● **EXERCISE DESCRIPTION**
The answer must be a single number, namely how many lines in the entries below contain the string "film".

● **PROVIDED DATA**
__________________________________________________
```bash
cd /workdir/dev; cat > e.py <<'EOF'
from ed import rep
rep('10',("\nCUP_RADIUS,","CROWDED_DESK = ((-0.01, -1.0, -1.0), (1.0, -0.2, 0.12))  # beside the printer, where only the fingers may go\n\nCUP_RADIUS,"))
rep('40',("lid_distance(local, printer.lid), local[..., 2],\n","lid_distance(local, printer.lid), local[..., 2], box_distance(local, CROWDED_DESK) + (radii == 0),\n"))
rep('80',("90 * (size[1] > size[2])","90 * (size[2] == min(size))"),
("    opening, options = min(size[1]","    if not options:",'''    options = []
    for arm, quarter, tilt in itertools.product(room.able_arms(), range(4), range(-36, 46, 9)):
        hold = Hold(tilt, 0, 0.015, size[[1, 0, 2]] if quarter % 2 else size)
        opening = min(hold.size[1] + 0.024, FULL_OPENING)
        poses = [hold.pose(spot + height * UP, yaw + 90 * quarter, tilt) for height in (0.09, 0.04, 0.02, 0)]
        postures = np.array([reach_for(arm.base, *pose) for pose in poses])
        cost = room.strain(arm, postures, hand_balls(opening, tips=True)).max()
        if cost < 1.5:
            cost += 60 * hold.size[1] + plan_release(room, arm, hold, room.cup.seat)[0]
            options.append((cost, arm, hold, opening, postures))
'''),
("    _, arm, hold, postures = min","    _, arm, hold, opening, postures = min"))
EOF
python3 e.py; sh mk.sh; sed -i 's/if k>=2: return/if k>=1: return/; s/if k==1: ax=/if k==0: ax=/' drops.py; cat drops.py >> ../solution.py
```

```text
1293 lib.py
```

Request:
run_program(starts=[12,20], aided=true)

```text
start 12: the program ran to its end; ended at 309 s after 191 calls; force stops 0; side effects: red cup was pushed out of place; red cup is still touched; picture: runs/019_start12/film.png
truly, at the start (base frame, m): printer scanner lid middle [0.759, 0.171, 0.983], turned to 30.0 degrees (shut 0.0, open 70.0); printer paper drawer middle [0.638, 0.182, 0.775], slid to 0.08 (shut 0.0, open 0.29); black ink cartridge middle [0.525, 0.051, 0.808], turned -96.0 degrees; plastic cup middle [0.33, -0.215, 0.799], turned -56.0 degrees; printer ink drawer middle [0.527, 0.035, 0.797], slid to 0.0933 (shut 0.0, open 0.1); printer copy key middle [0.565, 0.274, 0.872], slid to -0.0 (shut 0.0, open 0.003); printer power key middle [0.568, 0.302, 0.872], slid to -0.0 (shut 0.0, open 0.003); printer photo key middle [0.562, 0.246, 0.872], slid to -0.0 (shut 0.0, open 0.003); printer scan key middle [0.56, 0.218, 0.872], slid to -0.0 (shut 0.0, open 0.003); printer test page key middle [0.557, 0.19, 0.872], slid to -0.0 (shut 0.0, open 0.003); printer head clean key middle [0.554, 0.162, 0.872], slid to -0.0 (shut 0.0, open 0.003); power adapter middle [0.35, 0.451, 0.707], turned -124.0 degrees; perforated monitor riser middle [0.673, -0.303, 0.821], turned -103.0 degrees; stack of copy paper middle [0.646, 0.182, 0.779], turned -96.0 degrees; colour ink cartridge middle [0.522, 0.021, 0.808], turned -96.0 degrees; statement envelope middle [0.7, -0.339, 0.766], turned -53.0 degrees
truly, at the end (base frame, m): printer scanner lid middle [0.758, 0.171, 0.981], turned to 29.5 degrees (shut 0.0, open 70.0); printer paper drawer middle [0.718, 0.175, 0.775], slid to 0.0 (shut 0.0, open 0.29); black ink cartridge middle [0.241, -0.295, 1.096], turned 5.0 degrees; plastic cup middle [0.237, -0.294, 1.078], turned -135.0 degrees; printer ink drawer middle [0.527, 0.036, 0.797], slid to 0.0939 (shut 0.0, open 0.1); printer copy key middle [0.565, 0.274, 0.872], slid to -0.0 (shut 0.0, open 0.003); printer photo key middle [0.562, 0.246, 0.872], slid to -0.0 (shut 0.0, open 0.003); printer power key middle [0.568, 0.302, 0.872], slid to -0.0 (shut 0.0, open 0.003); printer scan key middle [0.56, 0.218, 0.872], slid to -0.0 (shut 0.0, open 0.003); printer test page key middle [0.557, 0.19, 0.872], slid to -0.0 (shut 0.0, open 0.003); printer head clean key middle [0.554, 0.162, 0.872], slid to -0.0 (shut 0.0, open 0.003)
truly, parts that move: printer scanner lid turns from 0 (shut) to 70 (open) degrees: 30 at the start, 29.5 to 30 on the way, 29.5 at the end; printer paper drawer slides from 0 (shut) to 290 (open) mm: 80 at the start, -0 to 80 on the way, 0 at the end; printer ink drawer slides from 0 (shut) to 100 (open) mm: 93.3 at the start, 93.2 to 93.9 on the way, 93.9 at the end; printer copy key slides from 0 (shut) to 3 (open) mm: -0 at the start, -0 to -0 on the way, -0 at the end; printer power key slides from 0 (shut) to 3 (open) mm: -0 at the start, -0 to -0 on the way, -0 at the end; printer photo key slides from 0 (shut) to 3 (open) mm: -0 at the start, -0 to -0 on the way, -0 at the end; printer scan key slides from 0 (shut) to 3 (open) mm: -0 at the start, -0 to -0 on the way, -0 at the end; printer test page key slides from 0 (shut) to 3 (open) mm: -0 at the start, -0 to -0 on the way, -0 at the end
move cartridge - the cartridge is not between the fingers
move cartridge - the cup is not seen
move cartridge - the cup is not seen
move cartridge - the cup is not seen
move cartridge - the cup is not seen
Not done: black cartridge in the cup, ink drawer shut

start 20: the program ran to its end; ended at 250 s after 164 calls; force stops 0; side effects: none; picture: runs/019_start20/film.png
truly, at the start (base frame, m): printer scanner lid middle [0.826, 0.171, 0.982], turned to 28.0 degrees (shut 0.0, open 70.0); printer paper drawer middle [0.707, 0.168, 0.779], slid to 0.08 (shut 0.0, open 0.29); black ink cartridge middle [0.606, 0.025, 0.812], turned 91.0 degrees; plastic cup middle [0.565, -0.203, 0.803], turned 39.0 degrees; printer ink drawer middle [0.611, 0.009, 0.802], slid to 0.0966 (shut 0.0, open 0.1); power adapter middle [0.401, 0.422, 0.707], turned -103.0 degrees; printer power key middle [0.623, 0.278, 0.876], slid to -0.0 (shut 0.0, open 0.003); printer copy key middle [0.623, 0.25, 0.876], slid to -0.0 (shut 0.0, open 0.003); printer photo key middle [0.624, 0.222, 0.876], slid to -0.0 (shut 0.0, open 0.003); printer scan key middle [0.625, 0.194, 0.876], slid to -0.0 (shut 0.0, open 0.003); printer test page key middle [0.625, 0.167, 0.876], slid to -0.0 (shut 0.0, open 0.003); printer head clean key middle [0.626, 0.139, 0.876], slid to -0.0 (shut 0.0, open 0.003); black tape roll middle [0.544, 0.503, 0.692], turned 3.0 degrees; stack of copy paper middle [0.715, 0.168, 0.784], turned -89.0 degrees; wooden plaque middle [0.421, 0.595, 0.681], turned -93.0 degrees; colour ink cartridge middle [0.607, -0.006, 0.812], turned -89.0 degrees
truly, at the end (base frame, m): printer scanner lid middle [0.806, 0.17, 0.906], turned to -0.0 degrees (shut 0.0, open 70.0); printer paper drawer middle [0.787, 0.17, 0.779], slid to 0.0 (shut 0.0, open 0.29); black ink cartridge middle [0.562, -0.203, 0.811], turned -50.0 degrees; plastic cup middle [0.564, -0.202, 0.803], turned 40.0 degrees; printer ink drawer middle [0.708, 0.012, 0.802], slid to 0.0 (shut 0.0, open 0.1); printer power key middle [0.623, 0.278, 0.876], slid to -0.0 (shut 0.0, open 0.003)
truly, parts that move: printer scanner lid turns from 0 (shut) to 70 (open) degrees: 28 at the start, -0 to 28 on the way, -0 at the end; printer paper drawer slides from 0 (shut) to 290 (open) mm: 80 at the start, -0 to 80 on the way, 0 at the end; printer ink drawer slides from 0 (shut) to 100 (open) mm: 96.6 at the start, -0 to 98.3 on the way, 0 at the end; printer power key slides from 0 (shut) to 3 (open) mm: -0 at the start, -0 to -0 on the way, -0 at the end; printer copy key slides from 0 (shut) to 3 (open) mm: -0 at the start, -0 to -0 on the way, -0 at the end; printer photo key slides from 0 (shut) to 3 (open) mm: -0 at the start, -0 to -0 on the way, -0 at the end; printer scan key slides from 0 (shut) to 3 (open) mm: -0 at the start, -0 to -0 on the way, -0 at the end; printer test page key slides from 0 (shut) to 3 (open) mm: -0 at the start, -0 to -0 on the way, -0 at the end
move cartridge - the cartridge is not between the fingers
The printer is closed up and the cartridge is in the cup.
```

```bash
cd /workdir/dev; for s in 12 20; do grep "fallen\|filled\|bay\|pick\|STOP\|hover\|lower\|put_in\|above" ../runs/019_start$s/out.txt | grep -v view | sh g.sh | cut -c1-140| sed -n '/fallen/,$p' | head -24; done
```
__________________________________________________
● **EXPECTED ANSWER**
2